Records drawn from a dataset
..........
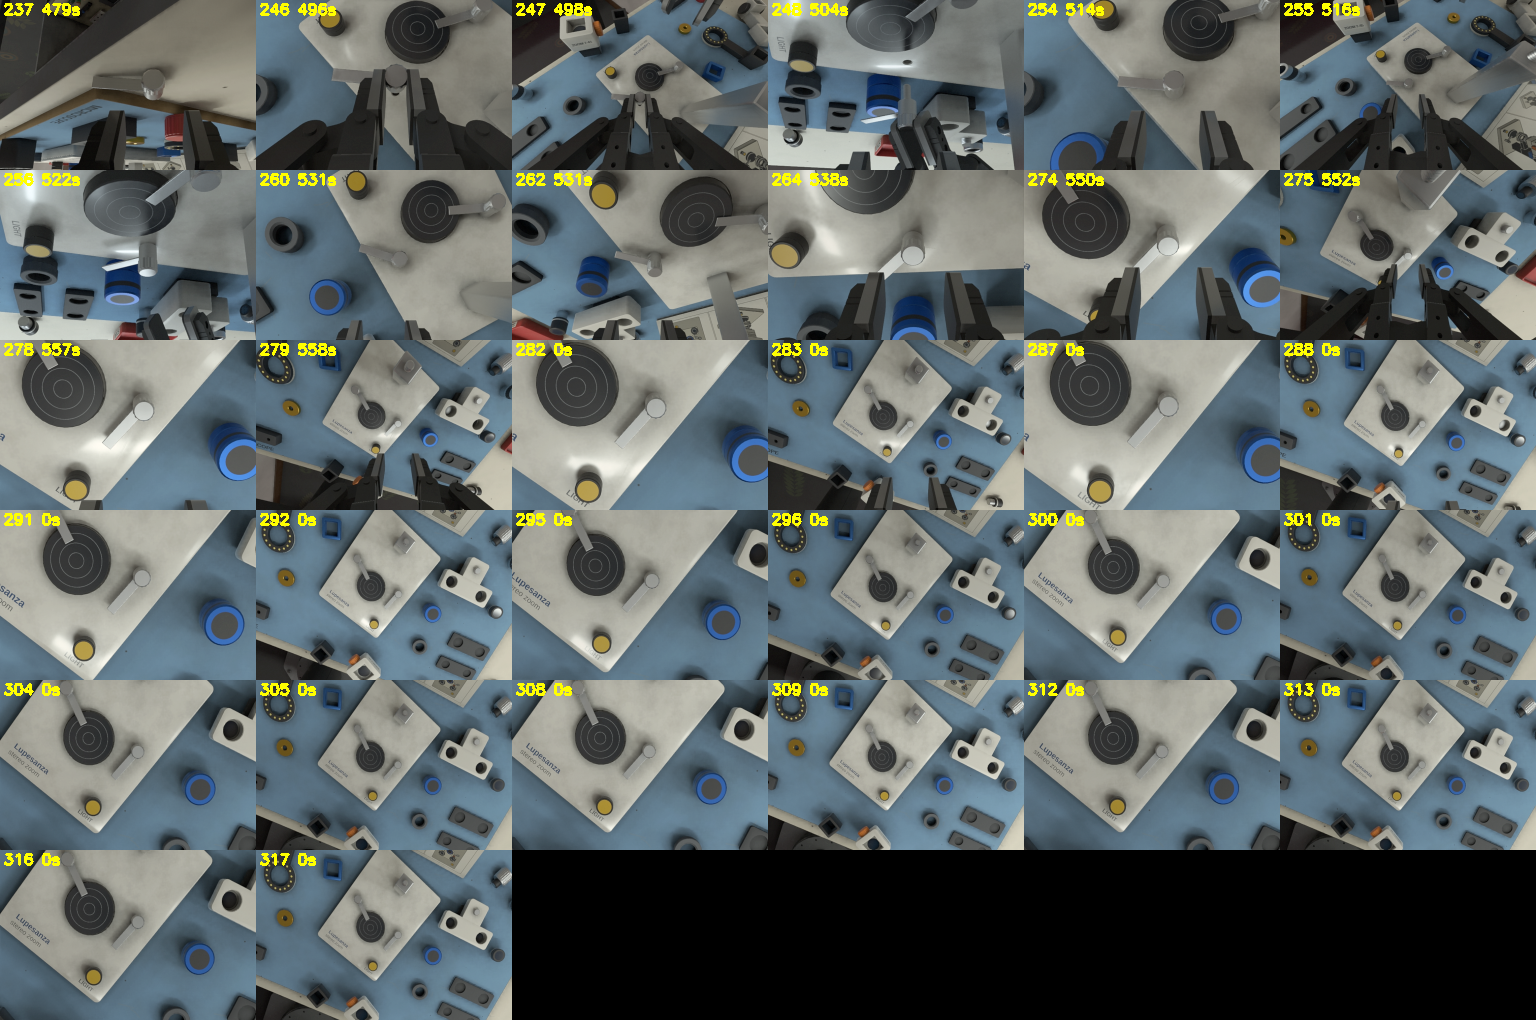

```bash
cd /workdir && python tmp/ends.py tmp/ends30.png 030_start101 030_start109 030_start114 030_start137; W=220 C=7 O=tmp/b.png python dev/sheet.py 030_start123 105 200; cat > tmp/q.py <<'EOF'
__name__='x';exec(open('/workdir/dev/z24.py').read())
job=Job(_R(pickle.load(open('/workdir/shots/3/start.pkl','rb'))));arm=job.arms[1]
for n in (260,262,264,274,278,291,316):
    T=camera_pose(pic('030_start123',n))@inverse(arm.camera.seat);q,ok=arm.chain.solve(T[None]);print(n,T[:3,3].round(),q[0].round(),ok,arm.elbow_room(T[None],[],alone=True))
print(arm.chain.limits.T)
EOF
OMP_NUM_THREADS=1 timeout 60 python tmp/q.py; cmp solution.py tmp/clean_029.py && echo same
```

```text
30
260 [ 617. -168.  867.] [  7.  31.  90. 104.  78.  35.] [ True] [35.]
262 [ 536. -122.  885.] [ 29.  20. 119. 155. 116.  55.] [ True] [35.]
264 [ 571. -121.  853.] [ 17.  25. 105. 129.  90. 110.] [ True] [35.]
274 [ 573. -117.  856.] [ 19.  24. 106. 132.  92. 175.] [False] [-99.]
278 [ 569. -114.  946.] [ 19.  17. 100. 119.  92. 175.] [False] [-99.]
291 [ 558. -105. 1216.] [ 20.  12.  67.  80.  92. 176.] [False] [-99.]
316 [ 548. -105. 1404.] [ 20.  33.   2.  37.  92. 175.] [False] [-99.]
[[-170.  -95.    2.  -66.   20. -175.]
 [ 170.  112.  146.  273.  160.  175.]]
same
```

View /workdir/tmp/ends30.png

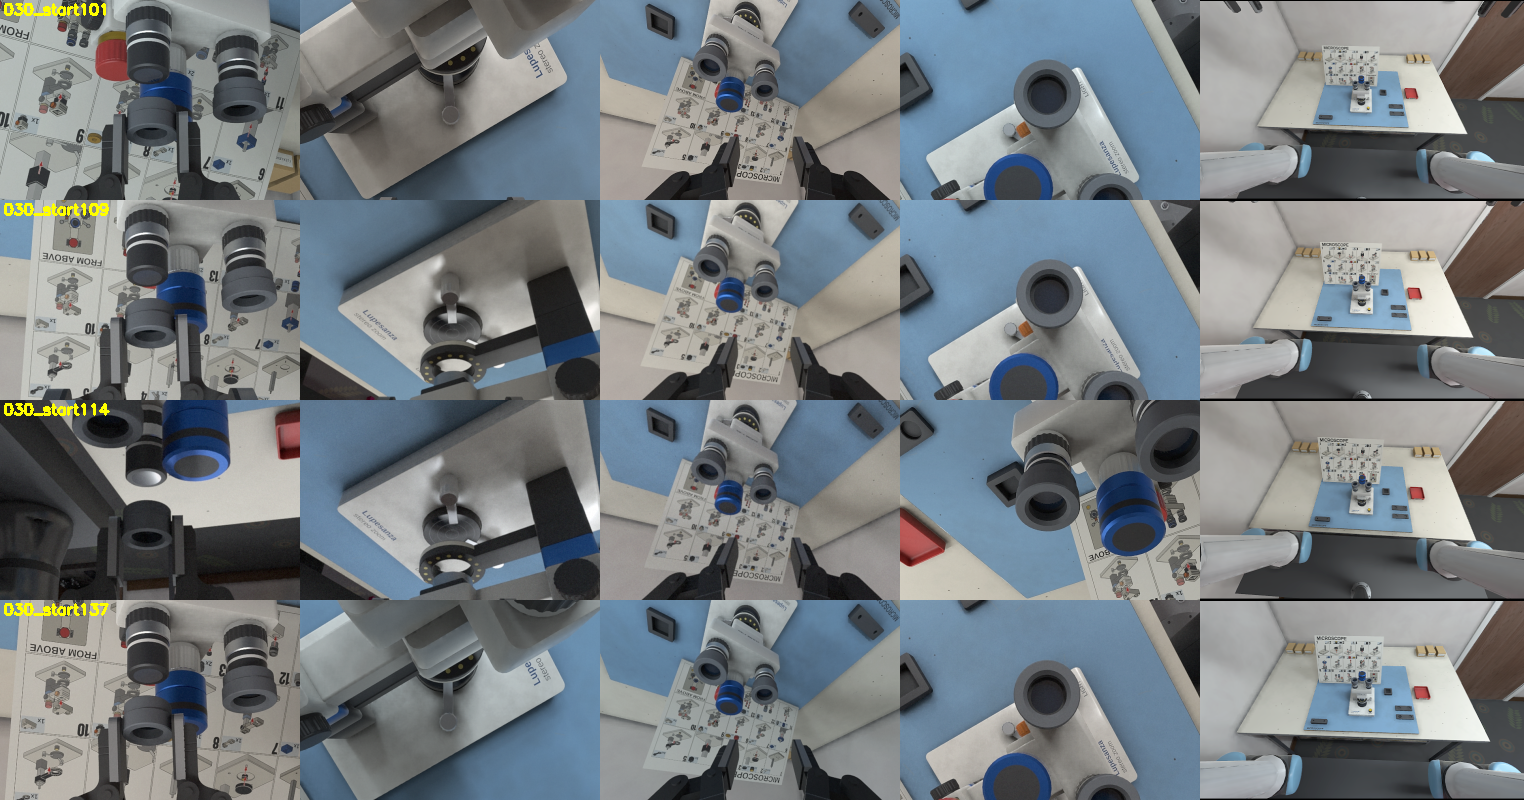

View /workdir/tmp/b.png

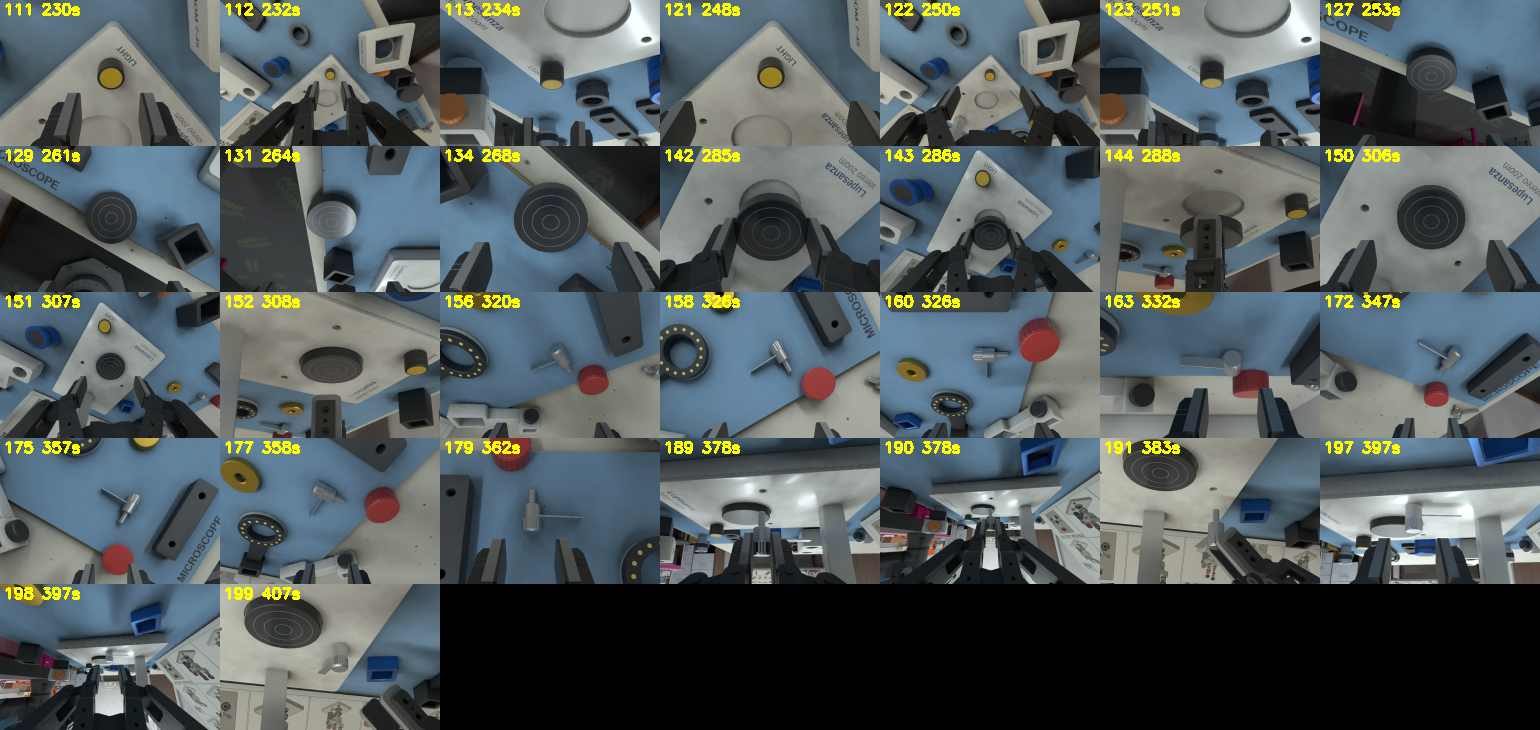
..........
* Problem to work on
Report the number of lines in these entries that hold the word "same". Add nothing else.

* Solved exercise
2